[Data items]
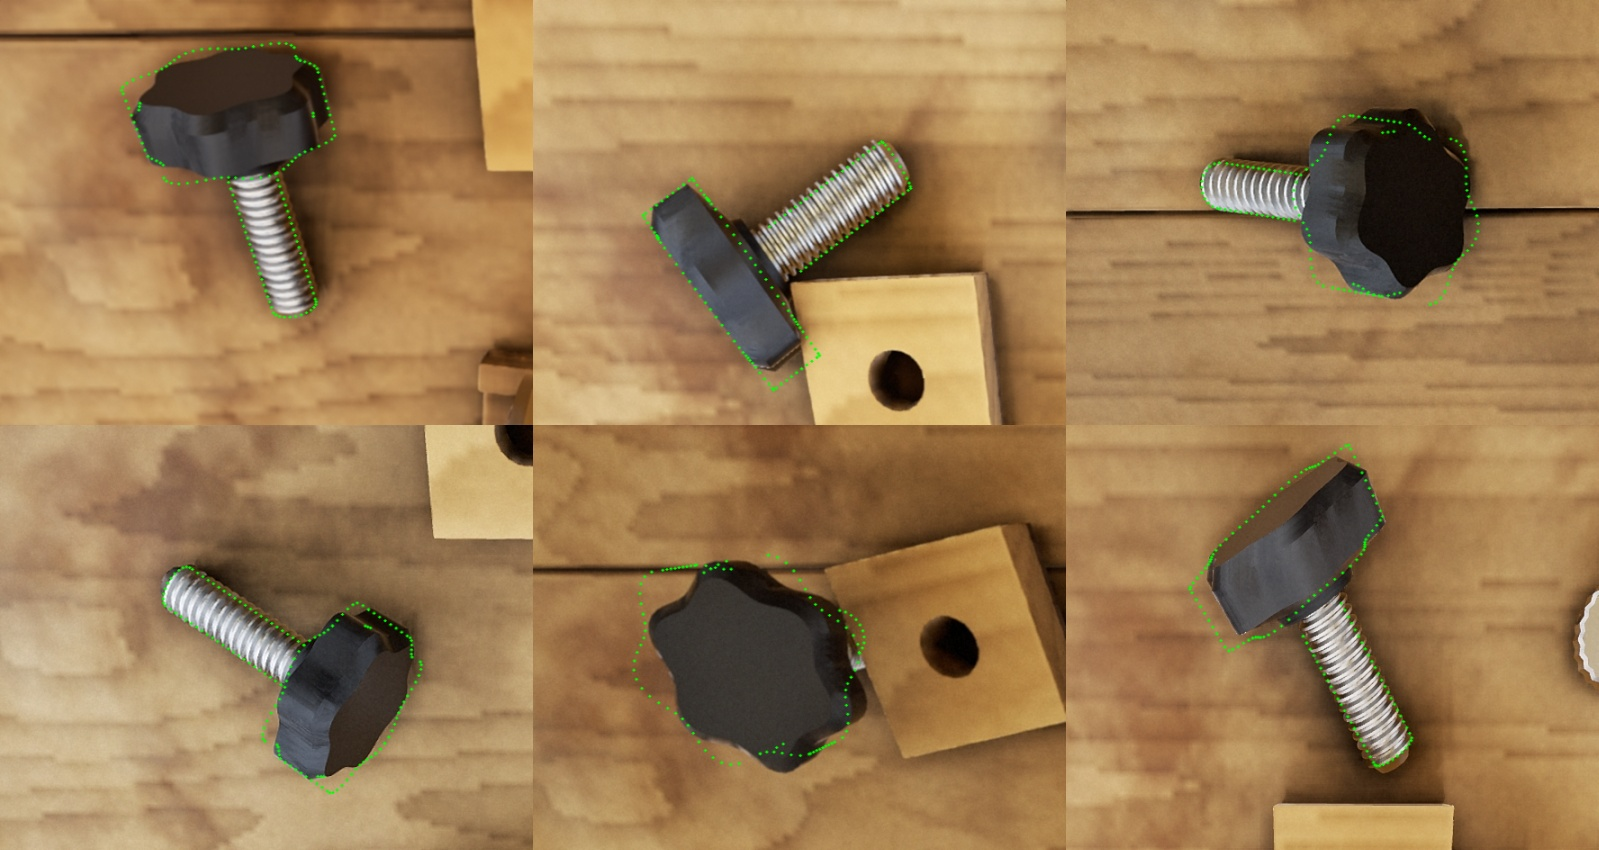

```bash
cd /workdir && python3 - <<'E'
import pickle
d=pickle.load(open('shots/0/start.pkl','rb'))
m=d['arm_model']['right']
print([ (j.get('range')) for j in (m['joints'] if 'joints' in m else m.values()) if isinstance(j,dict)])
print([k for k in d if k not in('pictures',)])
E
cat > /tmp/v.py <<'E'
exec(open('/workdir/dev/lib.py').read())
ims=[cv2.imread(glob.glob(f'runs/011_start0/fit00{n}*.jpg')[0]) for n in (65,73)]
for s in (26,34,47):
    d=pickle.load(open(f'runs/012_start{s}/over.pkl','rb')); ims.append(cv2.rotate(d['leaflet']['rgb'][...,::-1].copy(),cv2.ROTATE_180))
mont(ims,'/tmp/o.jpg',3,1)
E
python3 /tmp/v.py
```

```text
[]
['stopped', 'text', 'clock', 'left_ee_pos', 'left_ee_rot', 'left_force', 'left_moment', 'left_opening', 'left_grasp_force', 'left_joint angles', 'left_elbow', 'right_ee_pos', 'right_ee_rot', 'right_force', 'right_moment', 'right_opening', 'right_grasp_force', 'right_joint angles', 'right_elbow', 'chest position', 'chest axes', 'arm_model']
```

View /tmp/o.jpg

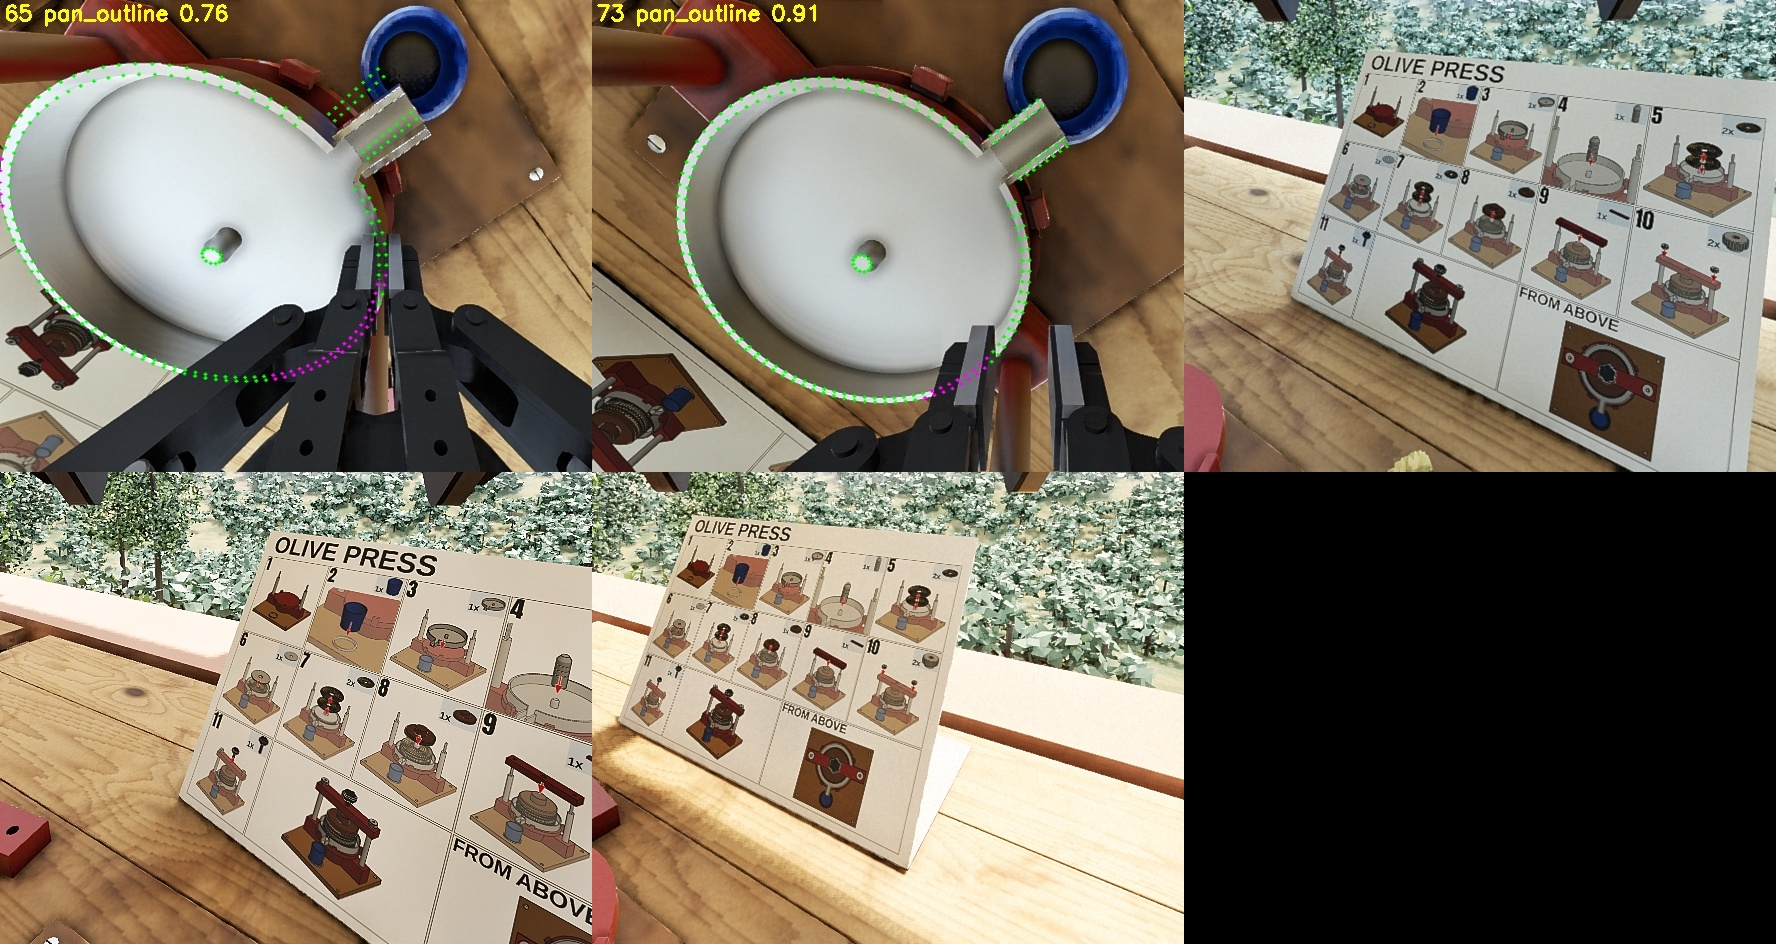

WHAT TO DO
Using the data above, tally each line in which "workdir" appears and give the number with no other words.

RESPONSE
2